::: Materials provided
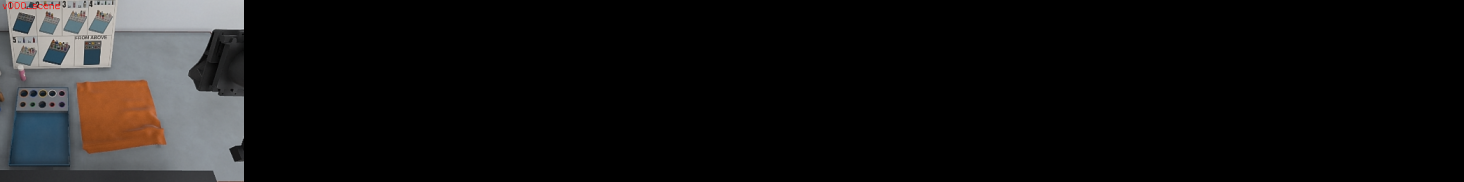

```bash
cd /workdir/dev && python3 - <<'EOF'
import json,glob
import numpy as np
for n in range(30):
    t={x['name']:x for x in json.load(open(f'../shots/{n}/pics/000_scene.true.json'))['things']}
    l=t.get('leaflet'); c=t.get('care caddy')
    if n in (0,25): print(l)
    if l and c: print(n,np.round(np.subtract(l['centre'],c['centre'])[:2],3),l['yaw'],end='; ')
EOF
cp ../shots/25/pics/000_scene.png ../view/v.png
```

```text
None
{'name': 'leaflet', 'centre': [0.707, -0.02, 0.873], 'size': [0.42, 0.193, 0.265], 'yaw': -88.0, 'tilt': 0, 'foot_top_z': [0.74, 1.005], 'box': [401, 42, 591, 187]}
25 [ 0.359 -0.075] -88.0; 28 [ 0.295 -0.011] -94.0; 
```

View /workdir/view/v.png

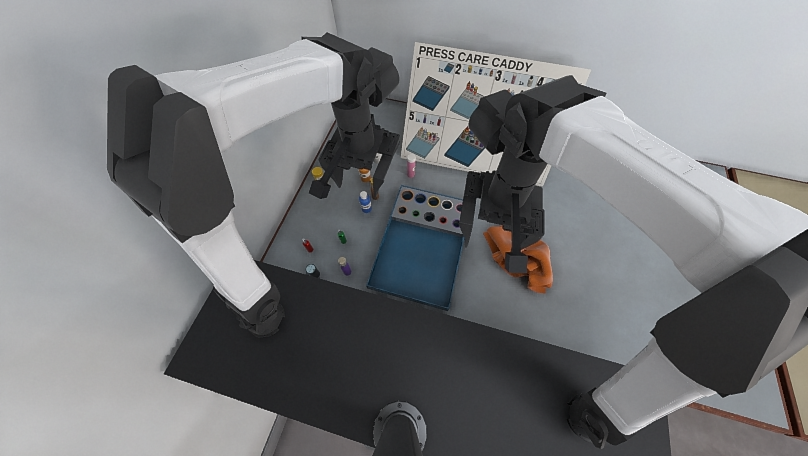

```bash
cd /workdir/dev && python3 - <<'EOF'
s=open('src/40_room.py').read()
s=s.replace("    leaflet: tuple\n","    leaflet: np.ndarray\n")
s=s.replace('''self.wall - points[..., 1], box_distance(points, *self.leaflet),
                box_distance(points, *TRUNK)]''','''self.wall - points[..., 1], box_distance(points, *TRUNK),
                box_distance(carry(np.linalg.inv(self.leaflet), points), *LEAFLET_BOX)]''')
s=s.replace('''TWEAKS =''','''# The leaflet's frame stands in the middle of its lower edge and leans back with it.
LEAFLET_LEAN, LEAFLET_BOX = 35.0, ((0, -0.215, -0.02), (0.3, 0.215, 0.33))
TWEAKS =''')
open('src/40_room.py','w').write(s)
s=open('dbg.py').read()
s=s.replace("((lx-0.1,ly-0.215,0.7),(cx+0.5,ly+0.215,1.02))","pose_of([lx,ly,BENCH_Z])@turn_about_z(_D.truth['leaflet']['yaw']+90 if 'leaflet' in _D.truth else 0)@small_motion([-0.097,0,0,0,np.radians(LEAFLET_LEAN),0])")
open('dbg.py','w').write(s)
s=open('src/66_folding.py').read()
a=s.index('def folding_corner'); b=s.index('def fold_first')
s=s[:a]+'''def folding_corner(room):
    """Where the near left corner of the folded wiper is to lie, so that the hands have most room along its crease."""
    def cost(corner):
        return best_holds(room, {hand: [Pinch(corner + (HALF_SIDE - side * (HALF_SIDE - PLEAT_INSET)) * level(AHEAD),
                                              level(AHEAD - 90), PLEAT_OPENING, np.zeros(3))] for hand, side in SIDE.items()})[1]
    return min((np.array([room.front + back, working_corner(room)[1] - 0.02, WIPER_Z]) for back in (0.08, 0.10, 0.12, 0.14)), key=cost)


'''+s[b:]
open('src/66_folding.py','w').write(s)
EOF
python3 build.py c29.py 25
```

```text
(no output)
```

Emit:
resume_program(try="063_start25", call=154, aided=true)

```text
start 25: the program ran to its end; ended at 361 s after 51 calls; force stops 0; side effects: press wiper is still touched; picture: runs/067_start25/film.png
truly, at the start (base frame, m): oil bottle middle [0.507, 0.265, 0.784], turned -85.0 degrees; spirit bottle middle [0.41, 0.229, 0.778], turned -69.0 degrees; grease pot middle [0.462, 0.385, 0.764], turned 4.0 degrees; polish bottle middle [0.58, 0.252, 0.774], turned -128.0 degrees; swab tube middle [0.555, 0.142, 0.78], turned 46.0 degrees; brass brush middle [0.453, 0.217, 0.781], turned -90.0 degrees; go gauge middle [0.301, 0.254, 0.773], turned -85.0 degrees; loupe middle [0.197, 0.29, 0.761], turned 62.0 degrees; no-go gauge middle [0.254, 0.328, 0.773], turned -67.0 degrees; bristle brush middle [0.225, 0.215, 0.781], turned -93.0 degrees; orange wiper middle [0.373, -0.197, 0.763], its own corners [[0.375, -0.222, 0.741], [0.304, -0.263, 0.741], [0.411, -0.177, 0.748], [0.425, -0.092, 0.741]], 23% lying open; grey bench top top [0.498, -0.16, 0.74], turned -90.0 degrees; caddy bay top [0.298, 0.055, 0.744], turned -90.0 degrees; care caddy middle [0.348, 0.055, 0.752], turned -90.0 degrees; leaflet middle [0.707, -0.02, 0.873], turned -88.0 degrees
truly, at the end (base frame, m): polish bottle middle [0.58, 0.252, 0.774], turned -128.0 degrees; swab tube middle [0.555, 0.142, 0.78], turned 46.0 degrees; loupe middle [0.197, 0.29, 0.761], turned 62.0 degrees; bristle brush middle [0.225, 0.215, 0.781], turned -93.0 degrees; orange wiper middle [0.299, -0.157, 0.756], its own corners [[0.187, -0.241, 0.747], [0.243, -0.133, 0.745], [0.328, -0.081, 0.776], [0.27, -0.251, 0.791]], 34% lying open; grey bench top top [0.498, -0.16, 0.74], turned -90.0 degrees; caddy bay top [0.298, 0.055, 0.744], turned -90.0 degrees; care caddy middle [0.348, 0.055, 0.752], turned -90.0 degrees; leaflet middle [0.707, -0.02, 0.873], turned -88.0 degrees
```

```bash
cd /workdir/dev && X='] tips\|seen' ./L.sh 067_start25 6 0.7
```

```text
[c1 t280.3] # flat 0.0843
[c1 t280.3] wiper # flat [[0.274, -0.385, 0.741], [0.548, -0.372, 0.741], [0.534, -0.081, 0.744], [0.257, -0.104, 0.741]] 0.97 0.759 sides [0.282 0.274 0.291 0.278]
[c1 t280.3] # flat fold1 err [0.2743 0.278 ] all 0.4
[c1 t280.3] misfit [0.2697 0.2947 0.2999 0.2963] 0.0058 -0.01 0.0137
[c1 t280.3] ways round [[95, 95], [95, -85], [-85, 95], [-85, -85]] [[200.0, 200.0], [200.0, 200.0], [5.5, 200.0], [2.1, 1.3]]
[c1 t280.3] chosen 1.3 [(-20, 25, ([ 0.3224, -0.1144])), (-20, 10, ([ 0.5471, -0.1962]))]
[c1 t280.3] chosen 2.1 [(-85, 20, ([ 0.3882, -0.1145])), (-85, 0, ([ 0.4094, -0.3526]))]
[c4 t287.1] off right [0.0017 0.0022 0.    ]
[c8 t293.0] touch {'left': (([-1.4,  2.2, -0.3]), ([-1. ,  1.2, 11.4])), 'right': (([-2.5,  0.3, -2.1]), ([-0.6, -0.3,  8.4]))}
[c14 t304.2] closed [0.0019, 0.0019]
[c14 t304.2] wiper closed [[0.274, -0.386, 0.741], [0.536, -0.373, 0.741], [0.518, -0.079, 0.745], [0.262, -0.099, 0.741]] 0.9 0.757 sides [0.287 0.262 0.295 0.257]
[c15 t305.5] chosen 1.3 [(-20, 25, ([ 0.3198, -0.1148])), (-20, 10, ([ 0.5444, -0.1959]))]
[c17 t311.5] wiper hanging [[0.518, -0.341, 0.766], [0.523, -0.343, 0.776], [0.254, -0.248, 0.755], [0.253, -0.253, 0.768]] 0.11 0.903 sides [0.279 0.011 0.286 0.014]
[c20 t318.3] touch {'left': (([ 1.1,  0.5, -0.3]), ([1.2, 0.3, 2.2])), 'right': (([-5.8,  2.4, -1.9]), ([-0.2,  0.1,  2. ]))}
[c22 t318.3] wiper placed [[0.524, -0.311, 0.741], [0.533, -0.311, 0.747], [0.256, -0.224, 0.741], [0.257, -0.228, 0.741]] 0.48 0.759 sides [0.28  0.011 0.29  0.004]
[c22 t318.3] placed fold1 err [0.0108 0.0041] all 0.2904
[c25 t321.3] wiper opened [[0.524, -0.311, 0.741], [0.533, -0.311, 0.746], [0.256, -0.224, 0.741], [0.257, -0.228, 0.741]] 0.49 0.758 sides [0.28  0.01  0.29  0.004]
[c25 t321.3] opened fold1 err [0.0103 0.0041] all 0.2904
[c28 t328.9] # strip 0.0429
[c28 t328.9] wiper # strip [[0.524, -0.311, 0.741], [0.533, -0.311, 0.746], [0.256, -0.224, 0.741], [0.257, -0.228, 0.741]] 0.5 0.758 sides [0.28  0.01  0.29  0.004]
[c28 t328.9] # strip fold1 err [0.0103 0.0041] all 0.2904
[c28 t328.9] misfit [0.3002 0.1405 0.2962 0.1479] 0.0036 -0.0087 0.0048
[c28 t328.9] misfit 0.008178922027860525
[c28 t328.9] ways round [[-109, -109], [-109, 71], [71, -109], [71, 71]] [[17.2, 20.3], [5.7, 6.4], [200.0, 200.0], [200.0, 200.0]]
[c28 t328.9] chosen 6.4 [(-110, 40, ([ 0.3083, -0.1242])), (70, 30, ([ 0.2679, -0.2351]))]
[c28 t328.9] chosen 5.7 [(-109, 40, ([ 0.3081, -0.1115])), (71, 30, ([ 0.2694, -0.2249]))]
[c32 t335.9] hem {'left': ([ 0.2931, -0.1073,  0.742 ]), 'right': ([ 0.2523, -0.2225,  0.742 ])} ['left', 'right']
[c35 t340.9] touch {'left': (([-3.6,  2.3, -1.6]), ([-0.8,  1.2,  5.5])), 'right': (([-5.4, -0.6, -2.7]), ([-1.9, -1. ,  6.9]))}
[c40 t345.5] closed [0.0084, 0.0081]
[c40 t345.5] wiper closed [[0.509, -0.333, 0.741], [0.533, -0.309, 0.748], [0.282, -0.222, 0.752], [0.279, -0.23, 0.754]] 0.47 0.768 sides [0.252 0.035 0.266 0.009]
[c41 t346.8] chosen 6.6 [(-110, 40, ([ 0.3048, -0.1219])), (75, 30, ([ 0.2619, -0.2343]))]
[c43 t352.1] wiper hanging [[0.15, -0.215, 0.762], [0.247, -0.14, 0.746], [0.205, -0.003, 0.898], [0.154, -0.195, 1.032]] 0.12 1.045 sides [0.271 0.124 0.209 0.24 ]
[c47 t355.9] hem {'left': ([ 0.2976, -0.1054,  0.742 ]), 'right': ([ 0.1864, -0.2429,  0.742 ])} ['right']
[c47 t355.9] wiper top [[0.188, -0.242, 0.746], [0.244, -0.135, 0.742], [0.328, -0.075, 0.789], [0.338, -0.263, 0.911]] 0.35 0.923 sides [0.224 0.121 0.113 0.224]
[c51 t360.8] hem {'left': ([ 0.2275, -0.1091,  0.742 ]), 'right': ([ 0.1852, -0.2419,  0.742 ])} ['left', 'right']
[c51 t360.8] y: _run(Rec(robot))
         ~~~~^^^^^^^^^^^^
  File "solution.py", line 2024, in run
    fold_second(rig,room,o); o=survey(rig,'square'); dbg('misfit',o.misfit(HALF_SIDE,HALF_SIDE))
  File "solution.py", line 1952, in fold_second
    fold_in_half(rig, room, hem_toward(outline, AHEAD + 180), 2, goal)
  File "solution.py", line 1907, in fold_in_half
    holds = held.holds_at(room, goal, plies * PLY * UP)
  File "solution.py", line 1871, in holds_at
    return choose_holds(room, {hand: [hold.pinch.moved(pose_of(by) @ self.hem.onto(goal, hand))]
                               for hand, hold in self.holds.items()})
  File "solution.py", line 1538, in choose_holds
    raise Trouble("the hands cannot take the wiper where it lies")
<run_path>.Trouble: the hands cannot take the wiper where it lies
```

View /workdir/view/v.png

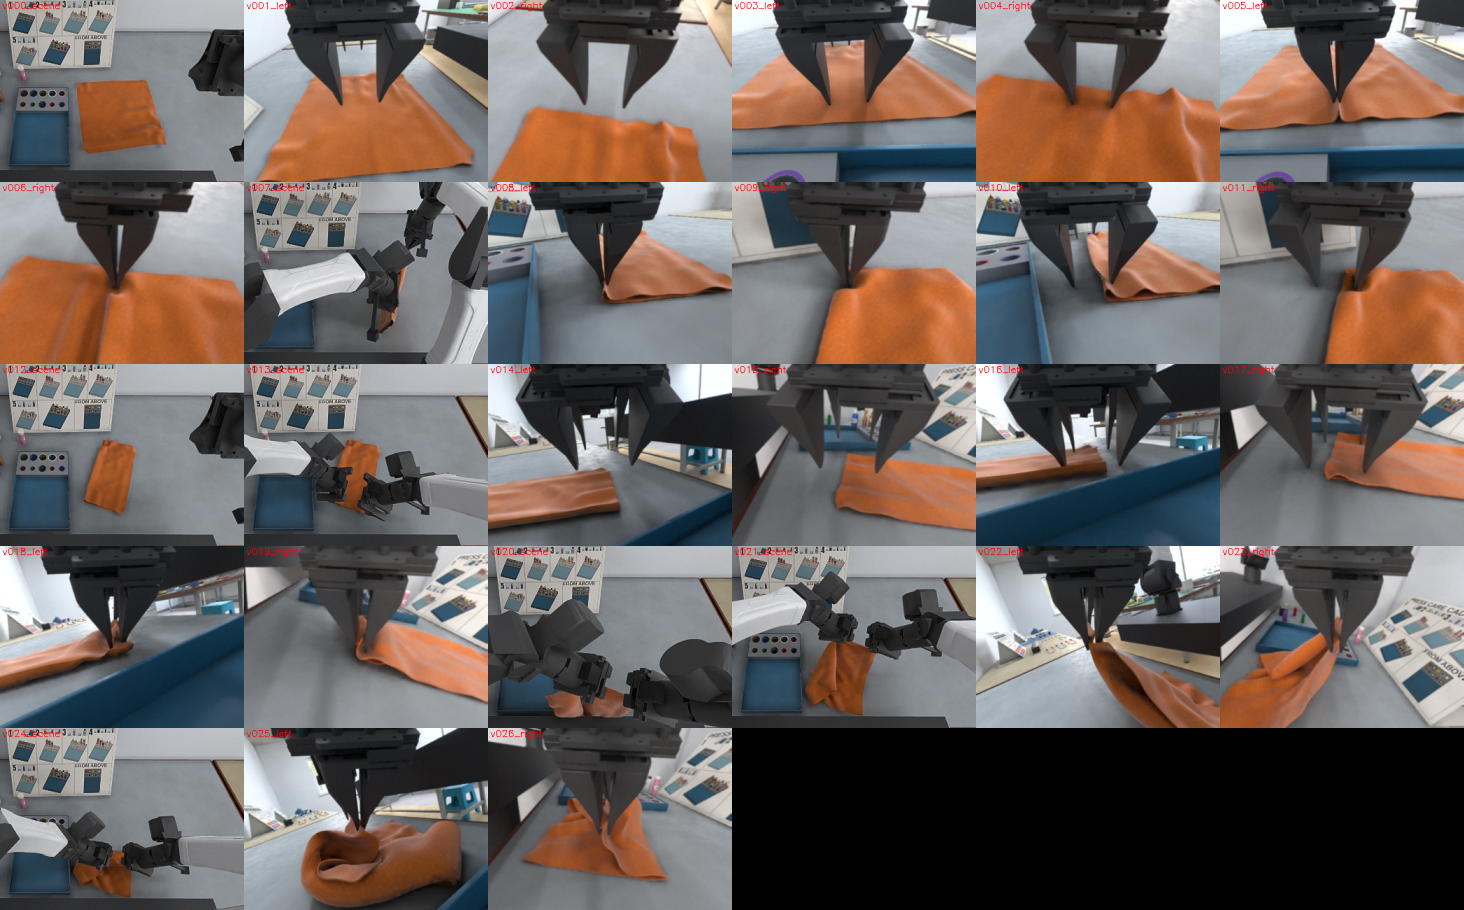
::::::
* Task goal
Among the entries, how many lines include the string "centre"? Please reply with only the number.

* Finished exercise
2